4.2 Development Status of GaN-based Vertical Structures in China
Peking University in China was the first to carry out the research and development of GaN-based vertical structures. Since then, research institutions and major LED companies have successively carried out research and development in this area. Tongfang Optoelectronics began to engage in the research and development of vertical structure LEDs in 2008. After more than two years of hard work, it has accumulated a complete set of Cu substrate plating, leveling and sapphire stripping technology (see photo in Figure 9). The vertical structure LED chips produced at present can achieve an efficiency of more than 100lm/W after packaging white light. After the LED industry experienced the “337 investigation”, patents will also become the focus of competition. At present, Tongfang Optoelectronics has more than 10 vertical structure chip manufacturing patents, three of which have been authorized by the State Intellectual Property Office, two have been authorized by the Taiwan Patent Office, and one has been authorized by the United States Patent Office, laying a solid foundation for the development and production of vertical structures. Good foundation.

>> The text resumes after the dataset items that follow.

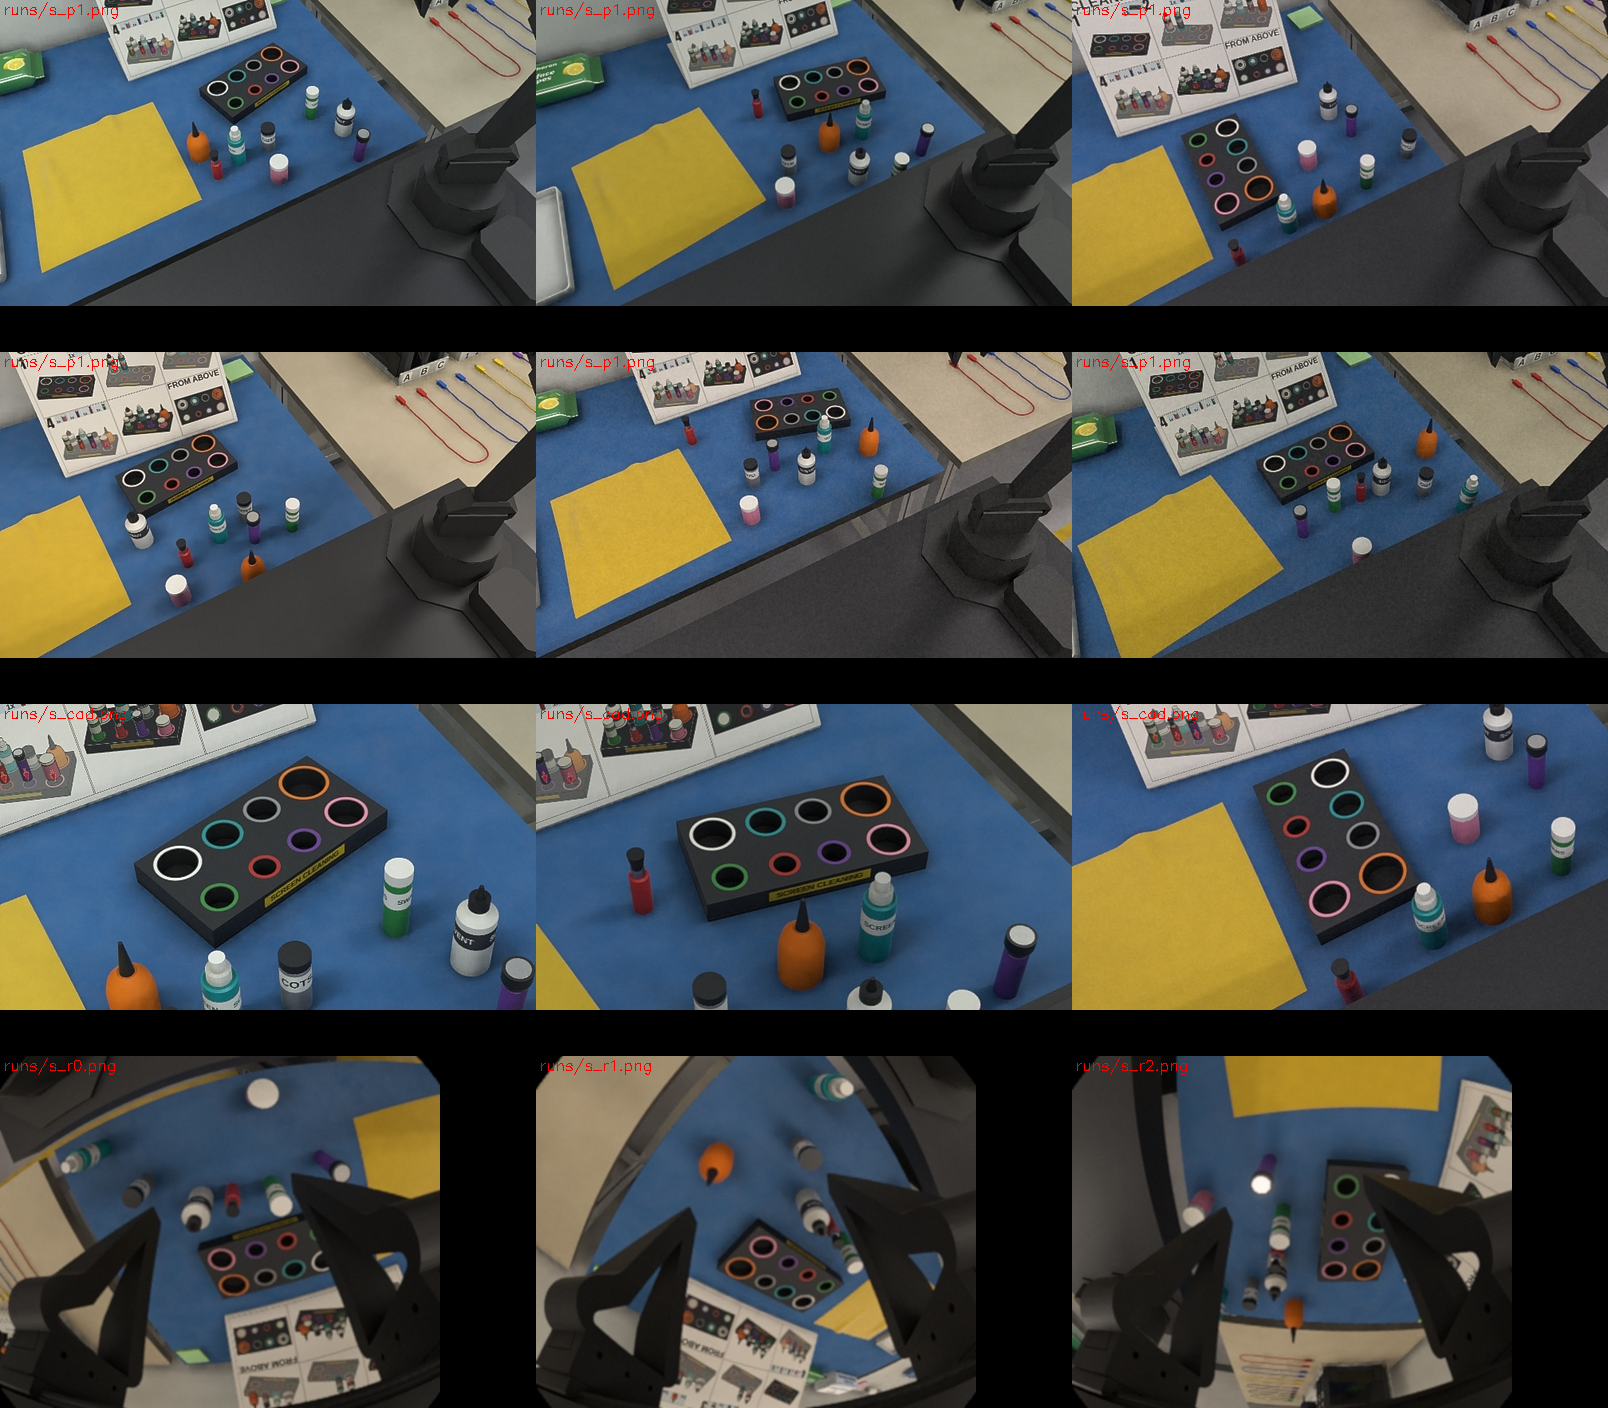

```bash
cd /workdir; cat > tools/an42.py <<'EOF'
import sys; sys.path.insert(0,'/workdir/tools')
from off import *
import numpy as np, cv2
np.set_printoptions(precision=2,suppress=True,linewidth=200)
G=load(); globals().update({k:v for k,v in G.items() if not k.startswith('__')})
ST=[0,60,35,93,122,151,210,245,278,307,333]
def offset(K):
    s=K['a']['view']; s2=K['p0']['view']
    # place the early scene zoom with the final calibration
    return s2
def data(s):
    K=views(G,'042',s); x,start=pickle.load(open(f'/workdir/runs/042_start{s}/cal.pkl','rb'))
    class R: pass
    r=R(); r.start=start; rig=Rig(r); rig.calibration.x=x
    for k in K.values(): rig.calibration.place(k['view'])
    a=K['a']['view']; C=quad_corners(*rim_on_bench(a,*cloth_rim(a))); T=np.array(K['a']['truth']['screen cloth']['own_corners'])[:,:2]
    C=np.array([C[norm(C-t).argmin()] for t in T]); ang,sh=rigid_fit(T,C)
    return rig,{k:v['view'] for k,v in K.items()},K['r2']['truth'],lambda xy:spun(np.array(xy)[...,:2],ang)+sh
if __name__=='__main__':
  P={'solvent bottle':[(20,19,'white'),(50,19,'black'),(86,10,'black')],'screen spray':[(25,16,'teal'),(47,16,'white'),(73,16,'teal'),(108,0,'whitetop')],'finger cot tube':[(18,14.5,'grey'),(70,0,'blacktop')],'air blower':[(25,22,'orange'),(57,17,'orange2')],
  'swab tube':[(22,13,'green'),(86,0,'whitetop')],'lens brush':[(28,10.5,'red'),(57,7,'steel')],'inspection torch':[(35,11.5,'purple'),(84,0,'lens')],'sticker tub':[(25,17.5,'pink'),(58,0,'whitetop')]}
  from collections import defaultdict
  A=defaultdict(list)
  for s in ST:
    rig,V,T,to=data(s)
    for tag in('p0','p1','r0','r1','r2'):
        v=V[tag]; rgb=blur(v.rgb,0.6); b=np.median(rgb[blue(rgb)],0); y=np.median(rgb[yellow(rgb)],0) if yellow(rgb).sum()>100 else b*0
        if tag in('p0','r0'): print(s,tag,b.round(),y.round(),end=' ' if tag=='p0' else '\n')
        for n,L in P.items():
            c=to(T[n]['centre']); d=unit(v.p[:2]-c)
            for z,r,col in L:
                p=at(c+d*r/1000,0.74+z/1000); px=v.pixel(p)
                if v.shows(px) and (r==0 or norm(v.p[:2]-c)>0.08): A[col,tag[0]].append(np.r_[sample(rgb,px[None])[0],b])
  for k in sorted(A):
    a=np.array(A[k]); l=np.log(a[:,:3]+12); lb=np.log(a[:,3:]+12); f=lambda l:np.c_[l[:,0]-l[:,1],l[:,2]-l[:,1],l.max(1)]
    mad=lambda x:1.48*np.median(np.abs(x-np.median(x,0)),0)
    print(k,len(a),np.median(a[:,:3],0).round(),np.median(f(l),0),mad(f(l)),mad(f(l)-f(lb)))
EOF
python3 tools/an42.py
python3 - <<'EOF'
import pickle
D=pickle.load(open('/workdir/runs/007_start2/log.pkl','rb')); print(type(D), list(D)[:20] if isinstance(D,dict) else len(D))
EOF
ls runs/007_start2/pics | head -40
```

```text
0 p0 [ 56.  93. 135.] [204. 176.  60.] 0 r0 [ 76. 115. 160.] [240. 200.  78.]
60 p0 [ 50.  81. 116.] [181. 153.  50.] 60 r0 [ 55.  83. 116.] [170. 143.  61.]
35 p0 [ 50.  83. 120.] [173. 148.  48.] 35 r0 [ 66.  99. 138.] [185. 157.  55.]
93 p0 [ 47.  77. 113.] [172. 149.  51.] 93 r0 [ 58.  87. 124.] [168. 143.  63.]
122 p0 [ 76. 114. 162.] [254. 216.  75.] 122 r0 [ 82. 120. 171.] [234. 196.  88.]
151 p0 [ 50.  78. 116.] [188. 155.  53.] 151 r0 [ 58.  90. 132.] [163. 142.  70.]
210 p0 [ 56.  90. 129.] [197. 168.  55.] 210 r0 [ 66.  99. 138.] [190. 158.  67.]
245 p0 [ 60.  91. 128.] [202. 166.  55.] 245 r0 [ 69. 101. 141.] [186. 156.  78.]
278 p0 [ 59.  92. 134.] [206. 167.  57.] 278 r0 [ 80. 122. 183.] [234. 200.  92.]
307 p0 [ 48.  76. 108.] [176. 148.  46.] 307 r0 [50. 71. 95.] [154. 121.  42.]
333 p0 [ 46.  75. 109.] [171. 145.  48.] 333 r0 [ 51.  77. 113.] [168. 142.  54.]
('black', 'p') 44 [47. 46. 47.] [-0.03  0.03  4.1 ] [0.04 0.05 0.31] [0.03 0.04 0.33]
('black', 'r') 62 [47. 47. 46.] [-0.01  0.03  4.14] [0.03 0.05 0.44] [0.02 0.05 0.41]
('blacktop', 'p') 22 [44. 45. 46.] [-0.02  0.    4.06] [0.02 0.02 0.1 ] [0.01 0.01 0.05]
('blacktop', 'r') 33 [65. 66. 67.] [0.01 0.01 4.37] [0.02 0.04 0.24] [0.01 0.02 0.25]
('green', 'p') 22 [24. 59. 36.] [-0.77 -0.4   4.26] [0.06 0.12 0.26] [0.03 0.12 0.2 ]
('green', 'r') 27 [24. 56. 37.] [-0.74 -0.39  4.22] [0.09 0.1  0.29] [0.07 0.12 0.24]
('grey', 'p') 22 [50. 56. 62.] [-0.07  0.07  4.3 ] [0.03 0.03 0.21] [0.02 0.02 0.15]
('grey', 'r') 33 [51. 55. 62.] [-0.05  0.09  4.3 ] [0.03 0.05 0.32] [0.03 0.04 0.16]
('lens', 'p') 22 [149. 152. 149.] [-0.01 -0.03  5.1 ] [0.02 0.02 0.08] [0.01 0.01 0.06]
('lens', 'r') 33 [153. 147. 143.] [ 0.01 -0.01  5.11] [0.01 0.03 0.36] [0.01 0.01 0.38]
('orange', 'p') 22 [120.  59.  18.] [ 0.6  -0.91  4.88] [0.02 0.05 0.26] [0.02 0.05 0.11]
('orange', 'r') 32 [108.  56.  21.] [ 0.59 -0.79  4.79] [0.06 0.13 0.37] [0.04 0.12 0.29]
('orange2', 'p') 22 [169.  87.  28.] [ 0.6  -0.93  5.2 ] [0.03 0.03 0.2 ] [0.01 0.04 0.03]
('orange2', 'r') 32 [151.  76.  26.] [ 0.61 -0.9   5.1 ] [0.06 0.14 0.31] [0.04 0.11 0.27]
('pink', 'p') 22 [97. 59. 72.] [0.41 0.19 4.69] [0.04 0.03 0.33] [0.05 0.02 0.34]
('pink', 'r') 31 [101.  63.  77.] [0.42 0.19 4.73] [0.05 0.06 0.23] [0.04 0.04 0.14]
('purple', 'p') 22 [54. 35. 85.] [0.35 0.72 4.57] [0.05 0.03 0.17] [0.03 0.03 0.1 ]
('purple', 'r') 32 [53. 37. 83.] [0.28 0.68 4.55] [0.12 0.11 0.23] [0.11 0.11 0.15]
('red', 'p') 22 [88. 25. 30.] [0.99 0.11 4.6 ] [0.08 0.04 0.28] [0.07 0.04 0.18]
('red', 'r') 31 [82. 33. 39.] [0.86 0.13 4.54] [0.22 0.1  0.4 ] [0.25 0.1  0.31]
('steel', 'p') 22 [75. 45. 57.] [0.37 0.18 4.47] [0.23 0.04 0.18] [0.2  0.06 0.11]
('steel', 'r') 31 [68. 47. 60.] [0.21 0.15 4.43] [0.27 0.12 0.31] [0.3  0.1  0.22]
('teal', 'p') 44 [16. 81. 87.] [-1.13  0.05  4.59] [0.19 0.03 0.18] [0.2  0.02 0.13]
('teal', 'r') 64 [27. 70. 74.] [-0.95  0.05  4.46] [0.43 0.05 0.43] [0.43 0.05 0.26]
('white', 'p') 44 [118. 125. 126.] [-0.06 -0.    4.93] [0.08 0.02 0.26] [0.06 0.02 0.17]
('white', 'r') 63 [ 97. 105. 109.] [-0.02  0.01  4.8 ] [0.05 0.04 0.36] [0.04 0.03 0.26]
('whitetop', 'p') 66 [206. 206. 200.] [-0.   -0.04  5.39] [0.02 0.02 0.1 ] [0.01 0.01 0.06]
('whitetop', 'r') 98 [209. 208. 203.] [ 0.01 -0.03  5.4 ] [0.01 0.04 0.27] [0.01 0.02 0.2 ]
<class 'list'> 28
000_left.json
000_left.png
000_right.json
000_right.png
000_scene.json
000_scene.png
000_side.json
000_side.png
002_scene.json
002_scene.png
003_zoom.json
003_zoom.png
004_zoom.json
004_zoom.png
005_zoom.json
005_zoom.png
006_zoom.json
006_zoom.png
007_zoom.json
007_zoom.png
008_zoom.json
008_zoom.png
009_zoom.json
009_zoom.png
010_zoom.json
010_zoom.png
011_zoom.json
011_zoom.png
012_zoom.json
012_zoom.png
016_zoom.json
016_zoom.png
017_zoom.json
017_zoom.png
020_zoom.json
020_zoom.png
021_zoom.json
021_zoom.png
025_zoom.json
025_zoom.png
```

The vertical structure LED obtains the advantage of high lumen output power by virtue of its suitability to work under large driving current, so as to obtain high cost performance. Therefore, GaN-based vertical structure LEDs are the market trend and an inevitable trend in the development of semiconductor lighting, and will gradually become a mainstream product. At present, several major international factories have achieved mass production, and although domestic factories have all carried out research and development work, none of them has reached the real mass production level. The vertical structure chips currently produced by Tongfang Optoelectronics have a luminous efficiency of more than 100lm/W after packaging.